Добиться чего-нибудь от Стржембоша и пробовать было нечего; приходилось ехать до Непорента, а когда приехали, король немедленно стал на молитву, а затем улегся в постель.
Конечно, в легкомысленном поступке кандидата на престол не было ничего преступного, но злые языки могли сплести из этого Бог знает что, с целью настроить против него только что примирившуюся королеву.
На другой день, вставши в сквернейшем настроении духа, король, прослушав обедню, которую служил капеллан, позавтракав, разняв кровавую ссору между карликами, отвел Бутлера в сторону.
Признался ему, что… что от всего, что случилось и уже не может быть изменено, он чувствует себя несчастнейшим человеком. То, что вчера казалось ему розовым, теперь представлялось черным. Королева казалась злой и, что еще хуже, деспотичной ведьмой.
Но слово было дано при свидетелях, бумага подписана.
— Наияснейший пан, — сказал Бутлер, — теперь уже поздно горевать над тем, что было неизбежно. Конечно, королева, как всякая женщина, захочет властвовать, но ваше королевское высочество сумеет дать ей отпор…
Под конец король признался приятелю о своей неуместной поездке в Старый Город; но староста рассмеялся и не увидел в ней ничего опасного; он уверял, что люди, наверное, сохранят тайну, а если и нет, то всегда легко будет вывернуться.
В ближайшие дни мазуры спорили с диссидентами, и до выборов короля не дошло. Раза три или четыре все уже становились на колени, собираясь запеть «Veni Creator»… — и всякий раз кто-нибудь протестовал.
В сейме известие о примирении братьев и отказе Карла от короны не произвело такого впечатления, какого можно бы было ожидать. Иные усматривали тут торг и покушение на вольности Речи Посполитой, но мало кто слушал недовольных.

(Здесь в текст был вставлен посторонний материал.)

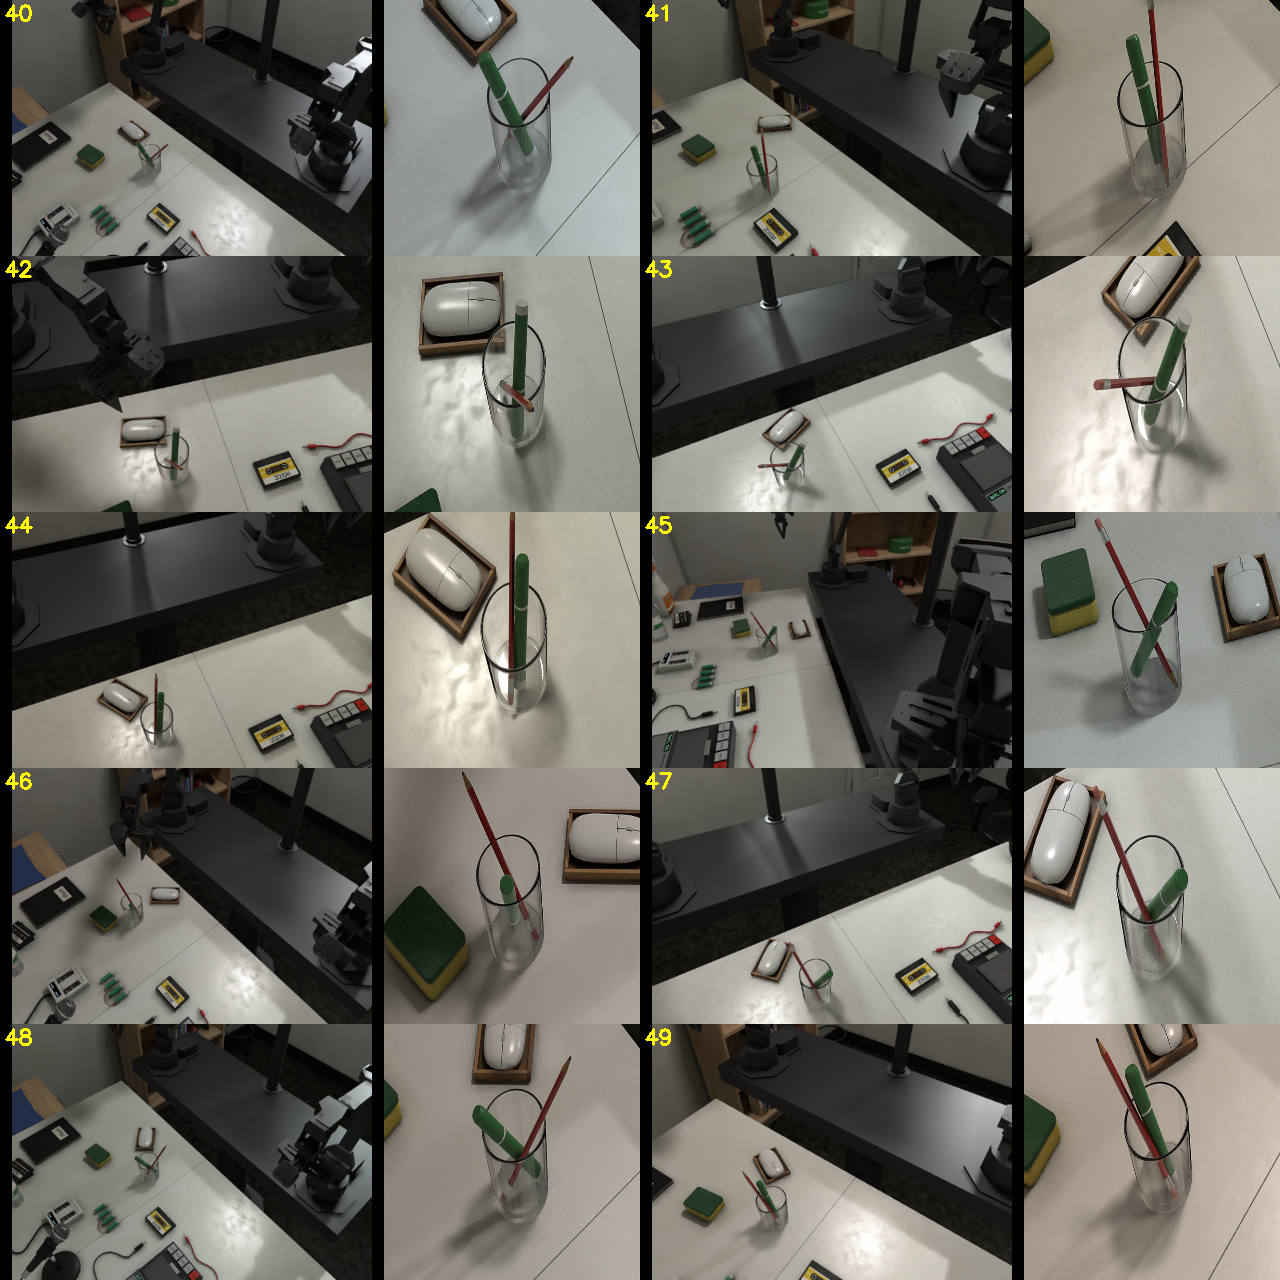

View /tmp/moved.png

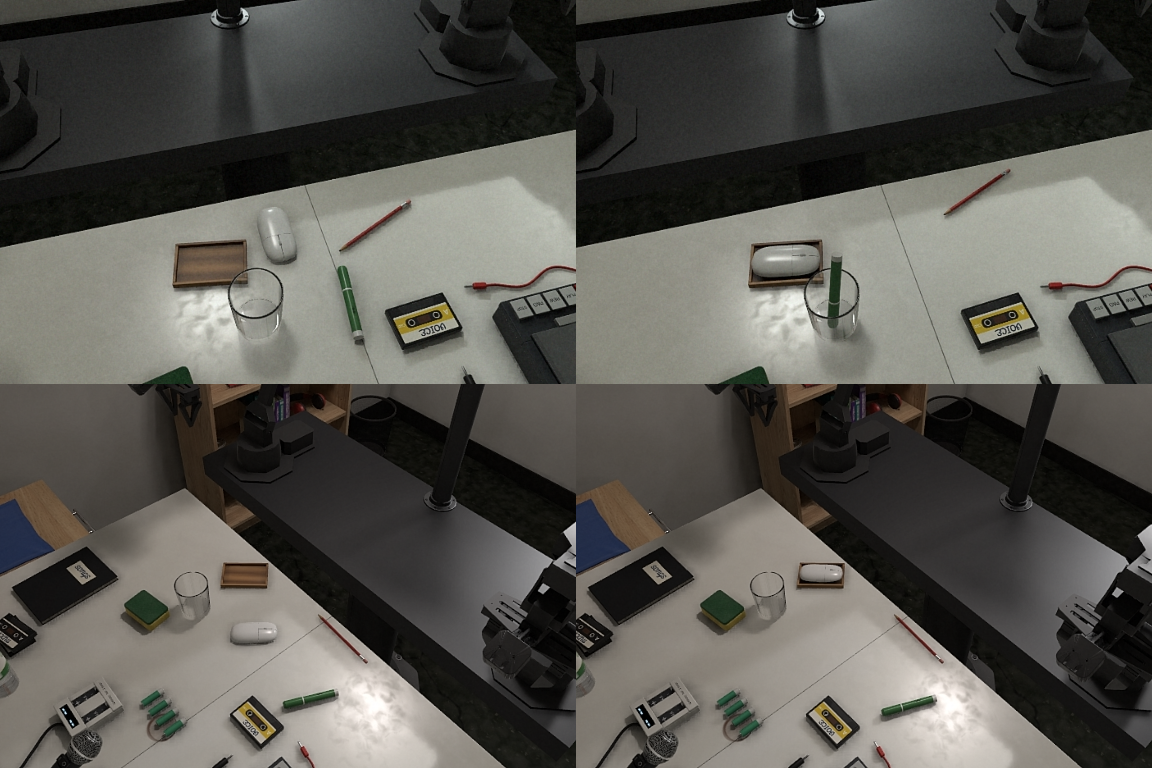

Выборы были уже чистой формальностью, так как с момента примирения братьев результат не подлежал сомнению. Дело шло только о pacta conventa, то есть гарантии, которую должен был дать король. За образец взяли Владиславовскую.
Все уже называли Казимира королем; ему не нужно было больше сидеть в тесном Непоренте, и он немедленно переехал в Варшаву.
Тут в замке по целым дням толпились гости, стараясь заблаговременно втереться в милость будущего короля и не давая ему минуты отдыха, да и королева по несколько раз в день требовала свидания с ним, а от ее приглашения он не мог отказаться.
Для человека, который никогда не мог долго сосредоточить свои мысли хотя бы на самом важнейшем предмете, которого утомляло всякое усилие, а привычка к удовольствиям сделала изнеженным, такое положение вещей было настоящей пыткой. Дела чрезвычайной важности поступали непрерывно, и решать их нужно было немедленно. Он сваливал их на обоих канцлеров, стыдясь в то же время своей неспособности.